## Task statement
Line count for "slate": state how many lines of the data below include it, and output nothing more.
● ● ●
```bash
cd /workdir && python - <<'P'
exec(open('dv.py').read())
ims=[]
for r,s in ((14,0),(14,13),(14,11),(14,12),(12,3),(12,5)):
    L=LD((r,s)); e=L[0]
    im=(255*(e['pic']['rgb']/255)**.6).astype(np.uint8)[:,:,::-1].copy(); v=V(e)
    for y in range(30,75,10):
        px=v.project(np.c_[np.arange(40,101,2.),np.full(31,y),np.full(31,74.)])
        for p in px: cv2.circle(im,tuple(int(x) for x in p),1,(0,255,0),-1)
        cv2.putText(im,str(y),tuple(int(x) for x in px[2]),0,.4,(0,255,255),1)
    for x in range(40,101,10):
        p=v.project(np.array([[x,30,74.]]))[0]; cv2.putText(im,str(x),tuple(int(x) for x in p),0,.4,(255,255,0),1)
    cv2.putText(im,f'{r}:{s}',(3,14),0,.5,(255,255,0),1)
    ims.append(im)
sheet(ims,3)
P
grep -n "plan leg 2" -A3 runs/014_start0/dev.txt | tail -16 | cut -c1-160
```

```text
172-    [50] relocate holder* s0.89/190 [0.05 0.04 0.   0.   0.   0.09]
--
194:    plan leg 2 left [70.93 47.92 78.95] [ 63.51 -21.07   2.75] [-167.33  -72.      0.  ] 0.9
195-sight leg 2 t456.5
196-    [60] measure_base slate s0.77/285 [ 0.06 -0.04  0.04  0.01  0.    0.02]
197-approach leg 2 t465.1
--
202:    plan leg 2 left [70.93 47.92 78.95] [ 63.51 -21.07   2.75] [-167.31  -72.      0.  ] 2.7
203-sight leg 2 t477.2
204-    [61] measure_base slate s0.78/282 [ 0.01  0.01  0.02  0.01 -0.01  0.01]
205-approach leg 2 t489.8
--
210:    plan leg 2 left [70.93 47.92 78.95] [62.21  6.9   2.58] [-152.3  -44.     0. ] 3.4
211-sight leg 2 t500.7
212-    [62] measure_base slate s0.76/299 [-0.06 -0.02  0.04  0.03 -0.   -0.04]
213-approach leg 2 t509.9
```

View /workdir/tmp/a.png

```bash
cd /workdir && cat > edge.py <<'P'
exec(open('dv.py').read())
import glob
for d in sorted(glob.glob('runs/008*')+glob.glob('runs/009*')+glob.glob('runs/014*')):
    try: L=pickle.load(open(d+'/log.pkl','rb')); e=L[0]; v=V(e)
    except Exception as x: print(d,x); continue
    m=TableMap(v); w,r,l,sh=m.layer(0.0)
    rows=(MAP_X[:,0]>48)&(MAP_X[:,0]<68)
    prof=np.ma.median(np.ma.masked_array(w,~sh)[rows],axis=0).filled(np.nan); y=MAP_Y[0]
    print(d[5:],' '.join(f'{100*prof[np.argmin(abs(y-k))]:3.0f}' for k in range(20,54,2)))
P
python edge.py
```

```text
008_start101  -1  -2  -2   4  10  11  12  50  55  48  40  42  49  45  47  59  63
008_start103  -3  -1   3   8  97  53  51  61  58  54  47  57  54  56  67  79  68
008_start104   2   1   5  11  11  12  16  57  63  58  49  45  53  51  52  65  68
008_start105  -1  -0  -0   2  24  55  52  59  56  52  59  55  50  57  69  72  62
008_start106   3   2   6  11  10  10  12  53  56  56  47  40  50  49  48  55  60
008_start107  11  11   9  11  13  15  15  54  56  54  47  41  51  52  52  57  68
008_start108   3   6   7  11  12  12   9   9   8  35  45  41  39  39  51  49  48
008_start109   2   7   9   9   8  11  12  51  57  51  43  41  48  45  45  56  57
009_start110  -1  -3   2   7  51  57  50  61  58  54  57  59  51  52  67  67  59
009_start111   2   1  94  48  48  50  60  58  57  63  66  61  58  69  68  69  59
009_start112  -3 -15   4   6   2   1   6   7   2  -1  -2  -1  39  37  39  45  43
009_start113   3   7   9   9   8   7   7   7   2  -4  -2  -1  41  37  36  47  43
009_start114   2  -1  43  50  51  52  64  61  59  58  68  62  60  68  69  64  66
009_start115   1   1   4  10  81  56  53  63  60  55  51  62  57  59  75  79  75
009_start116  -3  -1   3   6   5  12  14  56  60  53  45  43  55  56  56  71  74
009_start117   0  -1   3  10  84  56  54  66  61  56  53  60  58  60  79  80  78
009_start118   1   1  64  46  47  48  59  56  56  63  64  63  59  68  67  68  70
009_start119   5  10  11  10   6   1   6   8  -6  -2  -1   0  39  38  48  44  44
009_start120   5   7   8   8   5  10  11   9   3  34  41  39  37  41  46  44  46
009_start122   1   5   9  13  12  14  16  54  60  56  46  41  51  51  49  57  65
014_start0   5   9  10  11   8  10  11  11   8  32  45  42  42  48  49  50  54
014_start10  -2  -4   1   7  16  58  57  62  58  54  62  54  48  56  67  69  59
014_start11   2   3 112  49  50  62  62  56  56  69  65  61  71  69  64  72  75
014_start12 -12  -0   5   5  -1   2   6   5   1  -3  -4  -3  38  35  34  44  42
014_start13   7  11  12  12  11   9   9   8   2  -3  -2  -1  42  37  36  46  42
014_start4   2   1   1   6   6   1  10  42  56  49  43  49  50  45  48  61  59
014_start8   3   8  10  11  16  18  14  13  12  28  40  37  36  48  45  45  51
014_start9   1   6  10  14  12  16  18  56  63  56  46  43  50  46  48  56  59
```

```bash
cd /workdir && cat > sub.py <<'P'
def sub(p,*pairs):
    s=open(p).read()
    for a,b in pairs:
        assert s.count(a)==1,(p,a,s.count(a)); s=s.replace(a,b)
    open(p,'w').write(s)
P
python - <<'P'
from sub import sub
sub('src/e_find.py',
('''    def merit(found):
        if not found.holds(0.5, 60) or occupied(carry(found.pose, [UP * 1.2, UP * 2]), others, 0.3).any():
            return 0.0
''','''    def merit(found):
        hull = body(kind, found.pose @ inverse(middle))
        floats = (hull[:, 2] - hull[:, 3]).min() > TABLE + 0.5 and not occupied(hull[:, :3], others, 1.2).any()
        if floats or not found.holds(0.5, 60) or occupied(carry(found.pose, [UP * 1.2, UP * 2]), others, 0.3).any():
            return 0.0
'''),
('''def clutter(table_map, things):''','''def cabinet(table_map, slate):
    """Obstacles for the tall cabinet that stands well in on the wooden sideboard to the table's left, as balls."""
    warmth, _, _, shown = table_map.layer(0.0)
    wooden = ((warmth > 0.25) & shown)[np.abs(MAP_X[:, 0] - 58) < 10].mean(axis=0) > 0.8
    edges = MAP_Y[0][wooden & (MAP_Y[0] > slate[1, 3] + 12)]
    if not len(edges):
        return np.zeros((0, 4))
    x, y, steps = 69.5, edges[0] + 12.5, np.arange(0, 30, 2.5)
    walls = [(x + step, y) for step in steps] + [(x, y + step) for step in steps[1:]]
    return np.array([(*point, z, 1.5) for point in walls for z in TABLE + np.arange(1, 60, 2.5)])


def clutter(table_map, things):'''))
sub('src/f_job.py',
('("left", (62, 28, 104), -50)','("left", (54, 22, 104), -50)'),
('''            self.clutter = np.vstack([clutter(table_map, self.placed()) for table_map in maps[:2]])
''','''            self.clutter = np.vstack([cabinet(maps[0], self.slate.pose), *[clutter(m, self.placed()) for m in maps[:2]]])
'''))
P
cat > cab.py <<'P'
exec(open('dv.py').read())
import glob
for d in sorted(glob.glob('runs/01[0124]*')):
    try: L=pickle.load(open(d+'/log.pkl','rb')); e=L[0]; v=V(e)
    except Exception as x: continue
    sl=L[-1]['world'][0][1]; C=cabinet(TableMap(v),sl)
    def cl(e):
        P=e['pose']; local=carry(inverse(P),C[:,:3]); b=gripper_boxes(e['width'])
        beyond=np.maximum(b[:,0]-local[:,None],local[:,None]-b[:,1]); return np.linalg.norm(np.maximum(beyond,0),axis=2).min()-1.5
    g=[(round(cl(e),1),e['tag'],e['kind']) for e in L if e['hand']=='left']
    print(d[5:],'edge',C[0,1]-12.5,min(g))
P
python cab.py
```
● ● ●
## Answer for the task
6